The grim barracks where Romania’s brutal communist despot Nicolae Ceausescu and his wife Elena were executed are to be opened to the public in the latest bid to boost “dictator tourism.”
The former military unit at Targoviste, 100km northwest of Bucharest, is to be turned into a museum and is due to welcome its first visitors in next month.
“Many Romanians and foreigners said they wanted to see the wall against which Ceausescu and his wife Elena were shot on Dec. 25, 1989,” said Ovidiu Carstina, director of the museum.
The death of the Ceausescus became one of the defining images of the revolutions which convulsed eastern and central Europe in 1989.
On Dec. 22, as angry crowds gathered in front of the Communist Party headquarters, they fled the capital Bucharest in a helicopter. It was to be their final journey. They were stopped by the army, detained in Targoviste, and shot after a makeshift trial.
It brought to a grisly end more than 20 years of repressive rule aided by a huge security apparatus, where any free speech was ruthlessly suppressed. The population suffered from food and power shortages and on top of that, Ceascescu’s rule was marked by nepotism, paranoia and a deeply ingrained personality cult. Wife Elena was seen as the regime’s “No. 2.”
“Our aim is to present events as they unfolded, without making comments on the trial, the Ceausescus’ life or the cult of personality,” Carstina said.
In the barracks, built in 1907, time seems to have stood still since the execution.

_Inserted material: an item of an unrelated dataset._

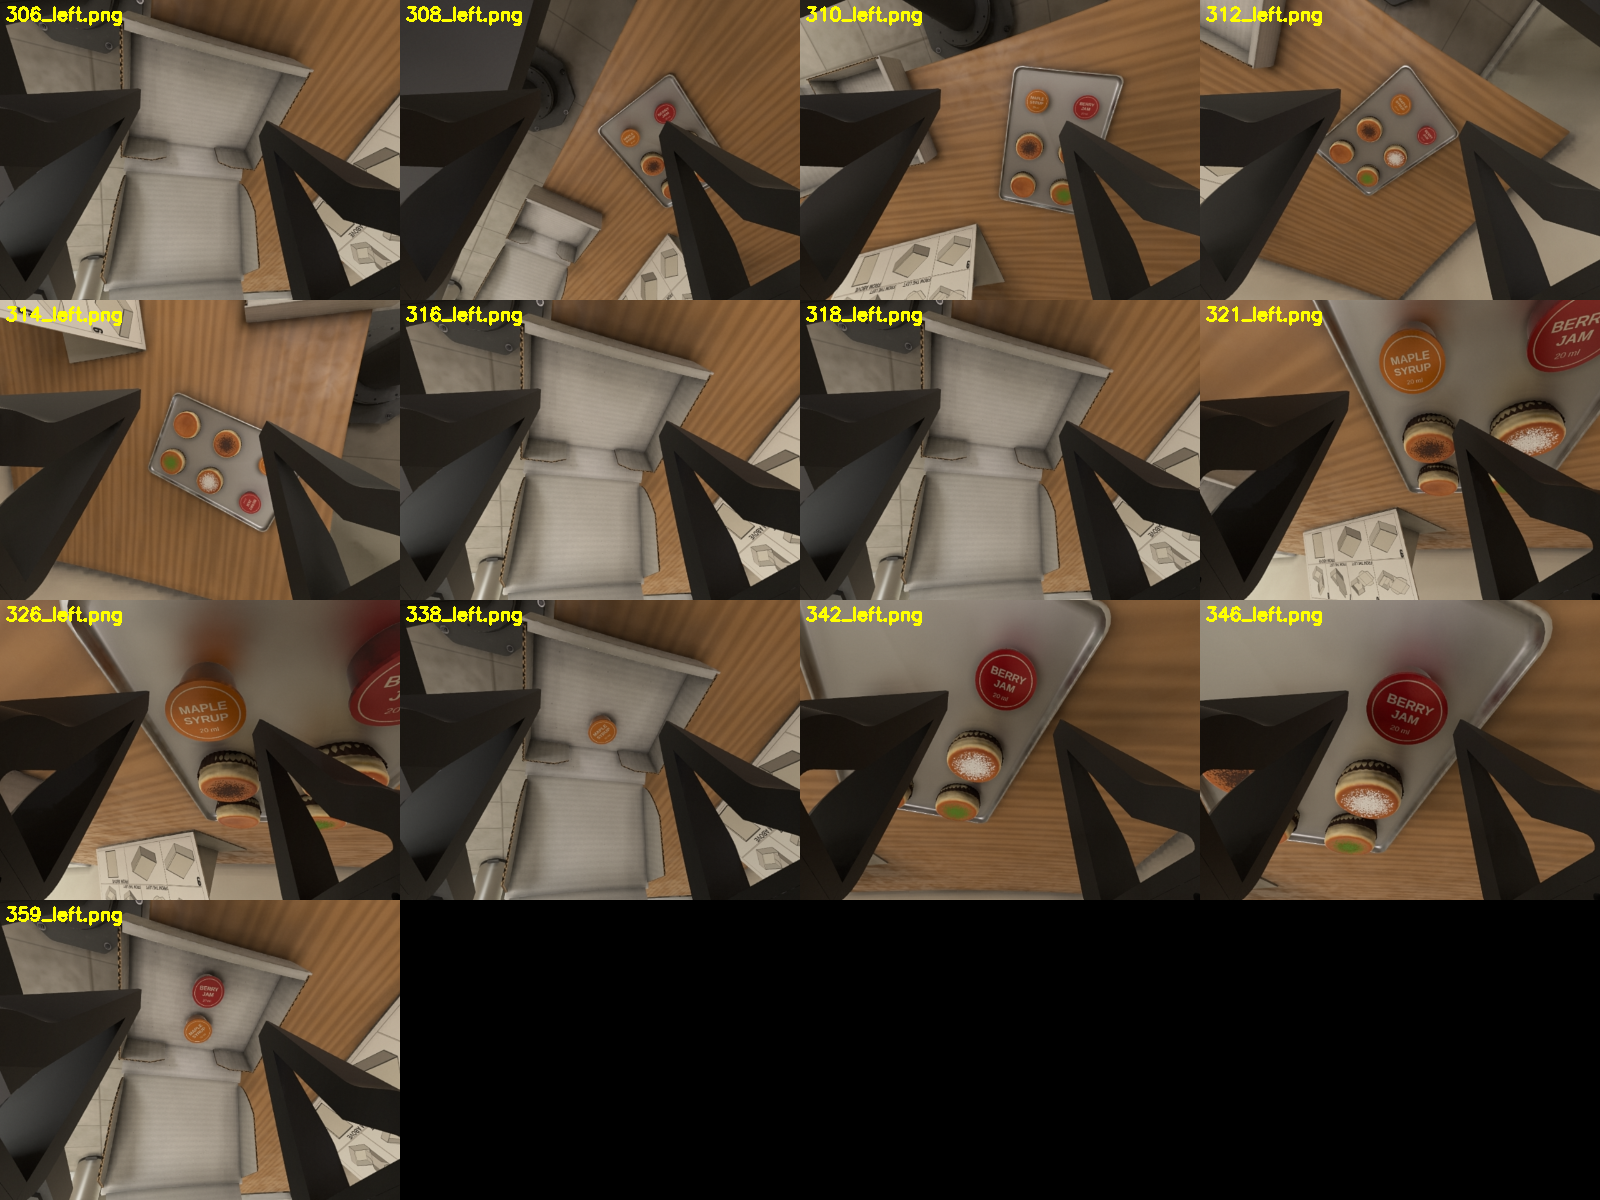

The makeshift dock where Nicolae and Elena, dressed in their winter coats, sat listening to the charges against them will be put back in the very place where the couple were tried and sentenced to death.
Outside, the wall against which they were shot just a few minutes later still carries bullet holes.
Sociologist Vasile Dancu said “every nation must acknowledge its history, without trying to hide certain events.”
A group of Swedish tourists has already booked tickets for the museum, Carstina said.
Also on their must-see list is the grandiose Palace of Parliament in the heart of Bucharest.
To erect the building, initially called “House of the People,” Ceausescu ordered the razing of much of the city’s historic district, forcing the relocation of about 40,000 people, who lost their homes.
The palace is now one of Romania’s top attractions. More than 144,000 tourists visited it in last year, 110,000 of them foreigners.
However, Lucia Morariu, head of the local tour operators’ association, felt turning Ceausescu into a tourist brand was not a good idea.
“Why encourage those who mourn him? Romania boasts other highlights,” she said, citing the Danube delta, part of UNESCO’s heritage, or the picturesque natural reserve of the Retezat mountains, home to Europe’s biggest bear and wolves populations.